Overall Dr. Dubeck says if you can, see your primary care physician first (unless it's an actual emergency) As treatment in the ER can be costly and timely. Dr. Dubeck says the question has been raised - in reference to primary care staying flat - of whether doctors have reached their limit and can't see new patients. Dubeck says we're in a primary care crisis nationally, but there are efforts to change that.  Along with continuing its campaign this year, one thing Excellus is working on, along with others in the industry, is the medical home.

"In the medical home model, the doctor is now responsible for a population, so if you don't come in for two years are should be, he's got people going through their records saying 'hey, you haven't been here, we see you haven't been in, would you like to schedule an appointment?' It's also, instead of the doctor being the only one to deliver care, he's more like the quarterback of the team."

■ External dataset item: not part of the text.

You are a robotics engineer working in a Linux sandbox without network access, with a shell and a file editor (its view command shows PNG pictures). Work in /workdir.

The model makes it so it's easier to make same day appointments, deal with issues over the phone, and have others able to treat patients, not just the doctor. And he while the model is still new, initial data shows it's better quality care and more efficient.  Here at home, Dr. Dubeck says Faxton St. Luke's primary care physicians are medical home certified, Bassett is working on certifying their primary care facilities, and he says Excellus is working with a facility in the Adirondacks to put the model in place.